In the Asia-Pacific region, the GDP growth forecast for the Philippines was exceeded only by India’s 7.4 percent, Bangladesh’s 7 percent, Cambodia and Myanmar’s 6.9 percent, as well as Laos’ 6.8 percent, the IMF’s global and regional reports released in April and May, respectively, showed.
The Philippines’ GDP growth would reach “about 7 percent over the medium term, led by robust infrastructure investment and private consumption,” the IMF said.
The current account deficit, however, was projected by the IMF to further widen to 0.5 percent of GDP this year and 0.6 percent next year from 0.4 percent last year.
The IMF’s forecast in October last year was a narrower current account deficit in 2018, equivalent to 0.3 percent of GDP.

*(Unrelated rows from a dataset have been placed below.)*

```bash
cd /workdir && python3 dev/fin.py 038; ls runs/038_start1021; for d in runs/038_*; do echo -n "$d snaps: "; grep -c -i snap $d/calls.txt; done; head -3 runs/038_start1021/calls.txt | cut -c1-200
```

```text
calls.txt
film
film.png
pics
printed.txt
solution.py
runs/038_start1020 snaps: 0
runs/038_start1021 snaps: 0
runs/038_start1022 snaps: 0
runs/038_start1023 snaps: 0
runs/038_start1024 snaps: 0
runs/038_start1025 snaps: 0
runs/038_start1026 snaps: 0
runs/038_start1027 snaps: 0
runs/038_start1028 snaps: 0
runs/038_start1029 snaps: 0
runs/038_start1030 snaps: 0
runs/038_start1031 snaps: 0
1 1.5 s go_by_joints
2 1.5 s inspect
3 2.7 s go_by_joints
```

Last year, the current account deficit ballooned to $2.5 billion, the biggest since 1999, amid a surge in imports that also resulted in a wider trade in goods deficit.
Market concerns on the prevailing current account deficit had weakened the peso to 11-year lows, also putting pressure on the prices of consumer goods.
Last month, the Cabinet-level Development Budget Coordination Committee raised the foreign exchange rate assumption for the period 2018 to 2022 to 50-53:$1, from 49-52:$1 previously, on expectations of a weaker peso in the medium term due to the huge fiscal stimulus in the United States.
The trade deficit is expected to further widen in the near term due to importation of mostly capital goods needed to support the ambitious “Build, Build, Build” infrastructure program.
The DBCC expects imports to jump 10 percent this year, outpacing the projected 9-percent increase in merchandise exports.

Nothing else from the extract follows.